John Catron
John Catron served as first chief justice of the Tennessee Supreme Court and later as associate justice of the U.S. Supreme Court. He was probably born in Virginia in the mid-1780s and received a meager education in the common schools of Virginia and Kentucky. In 1807 Catron married Mary Childress, a native of Nashville. Five years later the couple moved to Tennessee, where they settled at Sparta. After serving briefly under General Andrew Jackson in the Alabama campaigns against the Creek Indians, Catron returned to Sparta, studied law, and began to practice his profession before moving to Nashville in 1818.
Despite his lack of formal education, Catron built a reputation in the law. He gave up his Nashville practice for a two-year term as attorney general for the third circuit, which covered seven Middle Tennessee counties. In 1824 the legislature elected him judge of the Tennessee Supreme Court of Errors and Appeals, and in 1831 he became its first chief justice.
During his twelve years of service on the court, Catron wrote important opinions regarding conflicting land titles, homicide and self-defense, slavery and free blacks, and the status of Native Americans. Perhaps most notable at the time was Catron’s opinion in Love v. Love (1828), which resolved a decades-long dispute by ruling that legal titles from the state were unnecessary for land ownership when the occupants had continuously resided on the property for seven years.
Catron’s political activities tarnished his competent judicial career. An avid Jacksonian and leader in the Tennessee Democratic Party, Catron supported the presidential ambitions of Martin Van Buren, President Jackson’s hand-picked successor, which angered the supporters of favorite son Hugh Lawson White. In 1835 the legislature retaliated by abolishing the Court of Errors and Appeals, effectively removing Catron from the state bench. The following year, the ex-chief justice managed Van Buren’s campaign in Tennessee.
Just before leaving office, President Jackson appointed Catron to the U.S. Supreme Court, and Catron took his seat as associate justice on May 1, 1837. He served for the next twenty-eight years and took part in a number of cases of constitutional significance. In the famous Dred Scott v. Sandford (1857) Catron wrote a separate opinion in concurrence with the majority. He agreed that the slave Scott remained a slave despite his occasional residence in a free territory and concurred that Congress possessed no power to interfere with slavery in the western territories.

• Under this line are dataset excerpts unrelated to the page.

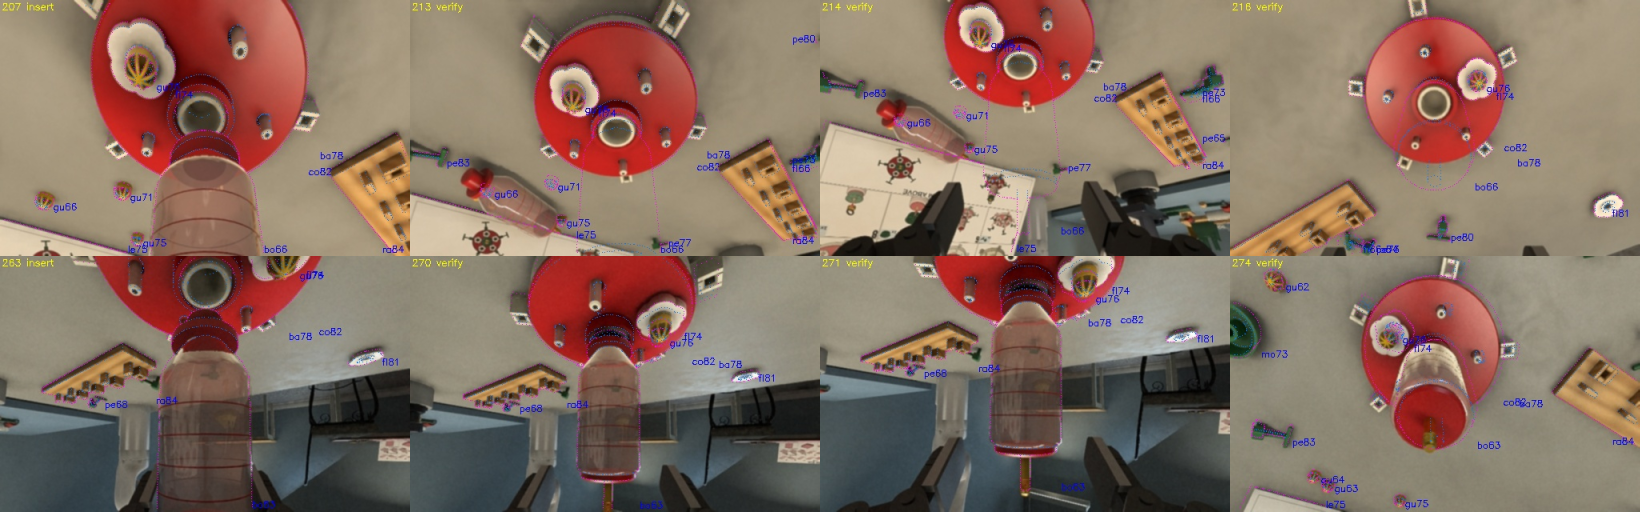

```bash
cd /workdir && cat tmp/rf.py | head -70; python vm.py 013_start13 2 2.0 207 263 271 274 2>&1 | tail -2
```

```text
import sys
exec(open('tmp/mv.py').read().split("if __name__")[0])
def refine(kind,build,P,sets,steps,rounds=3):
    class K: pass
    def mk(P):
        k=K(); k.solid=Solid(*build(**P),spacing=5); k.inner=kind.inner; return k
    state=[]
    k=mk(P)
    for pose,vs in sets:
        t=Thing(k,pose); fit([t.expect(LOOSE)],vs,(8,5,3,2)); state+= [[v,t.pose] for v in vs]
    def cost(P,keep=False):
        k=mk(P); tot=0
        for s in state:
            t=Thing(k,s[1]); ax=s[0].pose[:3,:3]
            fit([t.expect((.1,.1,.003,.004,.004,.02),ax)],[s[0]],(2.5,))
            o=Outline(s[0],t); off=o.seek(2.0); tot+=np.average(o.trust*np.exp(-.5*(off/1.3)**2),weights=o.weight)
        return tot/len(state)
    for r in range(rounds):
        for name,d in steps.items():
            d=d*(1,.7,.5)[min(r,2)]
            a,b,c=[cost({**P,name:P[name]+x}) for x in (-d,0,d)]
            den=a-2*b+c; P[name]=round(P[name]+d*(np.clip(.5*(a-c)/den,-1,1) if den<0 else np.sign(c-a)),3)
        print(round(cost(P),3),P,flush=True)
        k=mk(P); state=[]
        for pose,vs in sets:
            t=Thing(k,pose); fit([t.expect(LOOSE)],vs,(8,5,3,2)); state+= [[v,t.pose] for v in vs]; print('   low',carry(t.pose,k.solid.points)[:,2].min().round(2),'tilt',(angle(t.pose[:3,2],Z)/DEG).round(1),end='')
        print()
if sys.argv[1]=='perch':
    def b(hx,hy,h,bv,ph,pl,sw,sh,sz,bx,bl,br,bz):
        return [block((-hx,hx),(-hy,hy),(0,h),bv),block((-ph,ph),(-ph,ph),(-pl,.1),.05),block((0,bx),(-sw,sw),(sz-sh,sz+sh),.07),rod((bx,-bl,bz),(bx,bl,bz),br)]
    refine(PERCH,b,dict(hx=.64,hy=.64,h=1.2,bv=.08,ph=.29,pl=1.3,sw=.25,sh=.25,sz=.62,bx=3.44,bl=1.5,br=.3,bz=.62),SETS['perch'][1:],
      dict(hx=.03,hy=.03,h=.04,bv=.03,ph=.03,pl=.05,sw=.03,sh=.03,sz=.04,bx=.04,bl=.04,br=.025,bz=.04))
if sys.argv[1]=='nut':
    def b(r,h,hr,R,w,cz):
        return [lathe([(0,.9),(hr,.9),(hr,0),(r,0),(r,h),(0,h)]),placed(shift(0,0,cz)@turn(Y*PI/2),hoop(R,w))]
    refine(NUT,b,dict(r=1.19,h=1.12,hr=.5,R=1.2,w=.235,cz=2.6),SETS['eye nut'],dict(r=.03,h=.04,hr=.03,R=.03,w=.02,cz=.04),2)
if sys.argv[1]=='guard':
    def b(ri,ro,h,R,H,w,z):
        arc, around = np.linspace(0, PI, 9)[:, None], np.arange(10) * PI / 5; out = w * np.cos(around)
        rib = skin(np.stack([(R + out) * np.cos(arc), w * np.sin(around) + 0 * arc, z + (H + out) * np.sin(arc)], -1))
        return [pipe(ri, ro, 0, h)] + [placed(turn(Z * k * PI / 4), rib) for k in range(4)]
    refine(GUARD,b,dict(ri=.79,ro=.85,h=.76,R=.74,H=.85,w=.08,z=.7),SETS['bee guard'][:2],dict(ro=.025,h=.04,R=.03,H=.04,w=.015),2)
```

Despite his pro-slavery judicial record, Catron opposed secession and in 1861 he traveled to Nashville to convince state leaders to remain in the Union. Warned that his life would not be safe in the secessionist-leaning city, Catron fled and did not return until June 1862, when the federal occupation of Nashville allowed him to convene the U.S. District Court there. John Catron died in his Nashville home on May 30, 1865.
Suggested Reading
Joshua W. Caldwell, Sketches of the Bench and Bar of Tennessee (1898); Melvin I. Urofsky, The Supreme Court Justices: A Biographical Dictionary (1994)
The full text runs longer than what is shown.